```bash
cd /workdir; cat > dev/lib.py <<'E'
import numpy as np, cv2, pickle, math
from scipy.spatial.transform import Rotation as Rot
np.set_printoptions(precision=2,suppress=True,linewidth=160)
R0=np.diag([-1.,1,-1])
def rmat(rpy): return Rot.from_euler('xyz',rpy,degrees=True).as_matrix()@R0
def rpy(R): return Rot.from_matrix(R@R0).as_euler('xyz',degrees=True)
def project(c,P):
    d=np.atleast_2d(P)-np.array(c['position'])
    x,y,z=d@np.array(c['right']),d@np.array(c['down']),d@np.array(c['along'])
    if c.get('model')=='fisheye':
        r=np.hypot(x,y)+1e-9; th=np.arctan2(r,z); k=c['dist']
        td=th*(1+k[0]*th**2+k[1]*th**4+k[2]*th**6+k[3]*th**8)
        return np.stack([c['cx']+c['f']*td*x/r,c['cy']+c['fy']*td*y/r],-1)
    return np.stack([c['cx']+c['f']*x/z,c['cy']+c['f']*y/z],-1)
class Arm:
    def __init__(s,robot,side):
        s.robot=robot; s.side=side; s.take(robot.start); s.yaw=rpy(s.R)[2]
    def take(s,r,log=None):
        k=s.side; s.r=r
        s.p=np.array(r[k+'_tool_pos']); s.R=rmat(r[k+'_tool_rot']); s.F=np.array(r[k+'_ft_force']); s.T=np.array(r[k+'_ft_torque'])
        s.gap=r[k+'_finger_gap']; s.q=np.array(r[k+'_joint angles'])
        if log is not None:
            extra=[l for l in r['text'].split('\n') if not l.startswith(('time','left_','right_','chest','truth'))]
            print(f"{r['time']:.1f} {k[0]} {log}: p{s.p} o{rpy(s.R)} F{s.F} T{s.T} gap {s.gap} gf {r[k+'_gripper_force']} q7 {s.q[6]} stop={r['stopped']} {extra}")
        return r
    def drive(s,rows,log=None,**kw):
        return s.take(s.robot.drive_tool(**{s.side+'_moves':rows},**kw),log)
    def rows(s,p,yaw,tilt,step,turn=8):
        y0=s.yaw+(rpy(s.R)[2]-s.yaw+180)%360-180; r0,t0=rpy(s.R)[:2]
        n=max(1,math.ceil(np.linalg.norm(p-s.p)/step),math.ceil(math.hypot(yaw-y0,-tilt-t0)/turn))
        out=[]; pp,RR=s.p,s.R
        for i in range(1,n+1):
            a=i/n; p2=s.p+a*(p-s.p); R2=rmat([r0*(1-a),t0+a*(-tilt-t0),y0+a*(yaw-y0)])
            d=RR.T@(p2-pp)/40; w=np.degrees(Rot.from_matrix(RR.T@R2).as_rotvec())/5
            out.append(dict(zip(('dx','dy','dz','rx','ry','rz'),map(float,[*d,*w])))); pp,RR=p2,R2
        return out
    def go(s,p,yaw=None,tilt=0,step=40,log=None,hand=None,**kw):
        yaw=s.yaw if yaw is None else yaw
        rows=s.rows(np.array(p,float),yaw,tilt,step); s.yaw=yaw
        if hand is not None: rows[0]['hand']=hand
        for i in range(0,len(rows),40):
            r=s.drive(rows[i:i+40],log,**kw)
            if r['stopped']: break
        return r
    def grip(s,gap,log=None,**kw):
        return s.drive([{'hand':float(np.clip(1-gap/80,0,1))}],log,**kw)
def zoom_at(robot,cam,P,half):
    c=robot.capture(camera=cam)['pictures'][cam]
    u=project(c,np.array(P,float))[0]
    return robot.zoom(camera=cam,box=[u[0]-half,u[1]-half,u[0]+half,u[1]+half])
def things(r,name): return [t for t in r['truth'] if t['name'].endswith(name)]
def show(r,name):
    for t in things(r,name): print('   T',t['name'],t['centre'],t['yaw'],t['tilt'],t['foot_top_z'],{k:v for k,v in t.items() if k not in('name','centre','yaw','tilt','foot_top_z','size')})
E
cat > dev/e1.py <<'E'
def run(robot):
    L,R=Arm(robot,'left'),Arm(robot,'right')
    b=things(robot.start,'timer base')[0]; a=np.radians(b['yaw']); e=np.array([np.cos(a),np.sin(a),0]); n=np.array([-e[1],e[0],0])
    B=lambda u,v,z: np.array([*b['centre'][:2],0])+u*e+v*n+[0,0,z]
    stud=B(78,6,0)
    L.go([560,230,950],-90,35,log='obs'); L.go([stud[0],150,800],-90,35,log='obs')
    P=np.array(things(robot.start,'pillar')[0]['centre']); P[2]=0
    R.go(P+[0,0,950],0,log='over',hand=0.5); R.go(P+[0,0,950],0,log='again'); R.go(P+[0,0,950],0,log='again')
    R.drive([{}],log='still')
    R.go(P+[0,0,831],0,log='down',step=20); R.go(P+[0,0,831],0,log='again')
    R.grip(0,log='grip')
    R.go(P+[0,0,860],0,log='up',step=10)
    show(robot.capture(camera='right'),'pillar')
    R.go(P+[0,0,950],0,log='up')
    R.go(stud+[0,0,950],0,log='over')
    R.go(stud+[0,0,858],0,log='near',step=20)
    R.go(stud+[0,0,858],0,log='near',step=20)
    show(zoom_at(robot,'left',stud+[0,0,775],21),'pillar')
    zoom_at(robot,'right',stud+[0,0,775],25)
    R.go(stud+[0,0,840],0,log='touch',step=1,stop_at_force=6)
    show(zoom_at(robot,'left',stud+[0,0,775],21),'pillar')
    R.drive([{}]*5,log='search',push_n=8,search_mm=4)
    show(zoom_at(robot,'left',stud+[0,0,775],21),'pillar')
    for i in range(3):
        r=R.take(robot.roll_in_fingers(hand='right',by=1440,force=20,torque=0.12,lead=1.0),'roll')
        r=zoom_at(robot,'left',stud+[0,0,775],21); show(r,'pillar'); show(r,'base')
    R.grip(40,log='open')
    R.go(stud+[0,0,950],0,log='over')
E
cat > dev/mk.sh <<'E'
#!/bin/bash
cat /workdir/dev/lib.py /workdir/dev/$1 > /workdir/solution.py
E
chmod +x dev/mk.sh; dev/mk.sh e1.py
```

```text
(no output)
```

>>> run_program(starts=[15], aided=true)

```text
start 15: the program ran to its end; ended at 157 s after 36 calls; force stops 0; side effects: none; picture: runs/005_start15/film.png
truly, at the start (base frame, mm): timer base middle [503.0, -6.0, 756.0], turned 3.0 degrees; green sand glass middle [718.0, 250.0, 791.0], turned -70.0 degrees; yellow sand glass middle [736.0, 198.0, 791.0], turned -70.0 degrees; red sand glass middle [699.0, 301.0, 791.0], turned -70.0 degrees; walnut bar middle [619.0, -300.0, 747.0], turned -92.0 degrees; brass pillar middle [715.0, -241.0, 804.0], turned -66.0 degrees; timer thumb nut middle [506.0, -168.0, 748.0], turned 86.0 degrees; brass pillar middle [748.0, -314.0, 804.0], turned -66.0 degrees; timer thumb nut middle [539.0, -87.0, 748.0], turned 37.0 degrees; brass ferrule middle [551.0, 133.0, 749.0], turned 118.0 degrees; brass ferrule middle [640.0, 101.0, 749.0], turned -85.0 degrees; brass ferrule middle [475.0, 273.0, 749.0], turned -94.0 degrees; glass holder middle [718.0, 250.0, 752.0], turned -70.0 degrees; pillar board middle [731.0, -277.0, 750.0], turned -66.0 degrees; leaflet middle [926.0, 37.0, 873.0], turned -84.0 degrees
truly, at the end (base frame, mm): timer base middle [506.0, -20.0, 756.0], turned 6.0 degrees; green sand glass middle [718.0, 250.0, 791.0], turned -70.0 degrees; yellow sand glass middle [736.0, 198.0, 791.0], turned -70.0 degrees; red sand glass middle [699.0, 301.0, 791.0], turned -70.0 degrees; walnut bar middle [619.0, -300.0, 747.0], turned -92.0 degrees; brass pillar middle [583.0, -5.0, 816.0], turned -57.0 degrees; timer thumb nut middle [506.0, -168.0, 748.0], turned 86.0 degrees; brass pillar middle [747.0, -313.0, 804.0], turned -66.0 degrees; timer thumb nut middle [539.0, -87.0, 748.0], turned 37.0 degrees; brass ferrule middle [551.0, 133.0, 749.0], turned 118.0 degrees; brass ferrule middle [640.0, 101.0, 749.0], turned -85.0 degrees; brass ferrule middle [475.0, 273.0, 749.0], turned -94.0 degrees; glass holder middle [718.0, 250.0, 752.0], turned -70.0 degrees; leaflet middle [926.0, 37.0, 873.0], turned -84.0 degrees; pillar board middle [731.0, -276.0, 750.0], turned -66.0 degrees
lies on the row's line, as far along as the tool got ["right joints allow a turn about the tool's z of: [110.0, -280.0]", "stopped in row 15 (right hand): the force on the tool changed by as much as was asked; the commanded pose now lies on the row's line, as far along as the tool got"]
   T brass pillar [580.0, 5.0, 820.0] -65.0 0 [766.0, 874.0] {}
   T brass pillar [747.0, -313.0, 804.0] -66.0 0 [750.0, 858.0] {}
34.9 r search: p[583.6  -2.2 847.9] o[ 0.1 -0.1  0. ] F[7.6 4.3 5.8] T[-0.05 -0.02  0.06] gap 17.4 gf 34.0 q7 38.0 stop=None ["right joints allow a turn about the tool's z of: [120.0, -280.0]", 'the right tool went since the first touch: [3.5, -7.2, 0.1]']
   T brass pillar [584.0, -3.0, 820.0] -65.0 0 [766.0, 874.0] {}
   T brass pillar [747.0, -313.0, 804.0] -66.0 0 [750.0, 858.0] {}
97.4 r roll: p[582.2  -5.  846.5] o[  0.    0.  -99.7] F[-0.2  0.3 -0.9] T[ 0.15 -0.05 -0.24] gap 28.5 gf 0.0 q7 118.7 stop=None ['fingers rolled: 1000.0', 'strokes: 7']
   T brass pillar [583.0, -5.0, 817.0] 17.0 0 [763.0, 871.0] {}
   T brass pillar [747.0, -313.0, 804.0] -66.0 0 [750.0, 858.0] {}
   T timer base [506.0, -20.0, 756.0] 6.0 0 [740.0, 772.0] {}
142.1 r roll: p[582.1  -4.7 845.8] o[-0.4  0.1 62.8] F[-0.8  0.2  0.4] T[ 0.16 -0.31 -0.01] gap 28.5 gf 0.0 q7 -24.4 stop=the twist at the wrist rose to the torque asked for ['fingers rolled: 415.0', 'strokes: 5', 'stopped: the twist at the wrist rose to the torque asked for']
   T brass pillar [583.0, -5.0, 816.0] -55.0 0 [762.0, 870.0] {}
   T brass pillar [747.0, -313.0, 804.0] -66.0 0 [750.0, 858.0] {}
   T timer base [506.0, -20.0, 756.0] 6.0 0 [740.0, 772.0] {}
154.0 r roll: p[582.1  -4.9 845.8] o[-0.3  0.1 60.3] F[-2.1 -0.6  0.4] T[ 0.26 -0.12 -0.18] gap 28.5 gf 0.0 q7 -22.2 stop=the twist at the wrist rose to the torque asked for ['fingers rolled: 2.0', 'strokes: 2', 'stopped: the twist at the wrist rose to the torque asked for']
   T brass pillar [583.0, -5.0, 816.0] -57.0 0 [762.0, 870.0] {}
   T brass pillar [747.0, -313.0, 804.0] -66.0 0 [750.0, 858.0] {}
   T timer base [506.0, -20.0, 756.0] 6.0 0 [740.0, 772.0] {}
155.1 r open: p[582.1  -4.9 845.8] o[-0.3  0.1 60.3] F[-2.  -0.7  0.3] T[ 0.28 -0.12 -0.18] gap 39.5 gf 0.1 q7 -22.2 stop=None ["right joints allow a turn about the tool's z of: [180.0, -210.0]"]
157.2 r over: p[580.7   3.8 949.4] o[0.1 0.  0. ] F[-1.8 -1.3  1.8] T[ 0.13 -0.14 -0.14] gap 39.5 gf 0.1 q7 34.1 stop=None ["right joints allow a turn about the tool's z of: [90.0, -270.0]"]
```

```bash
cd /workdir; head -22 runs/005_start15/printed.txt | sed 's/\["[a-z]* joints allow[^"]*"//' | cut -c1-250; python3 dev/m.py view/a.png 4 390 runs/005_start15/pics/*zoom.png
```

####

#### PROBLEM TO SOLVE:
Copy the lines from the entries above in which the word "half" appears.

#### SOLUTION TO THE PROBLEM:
def zoom_at(robot,cam,P,half):
    return robot.zoom(camera=cam,box=[u[0]-half,u[1]-half,u[0]+half,u[1]+half])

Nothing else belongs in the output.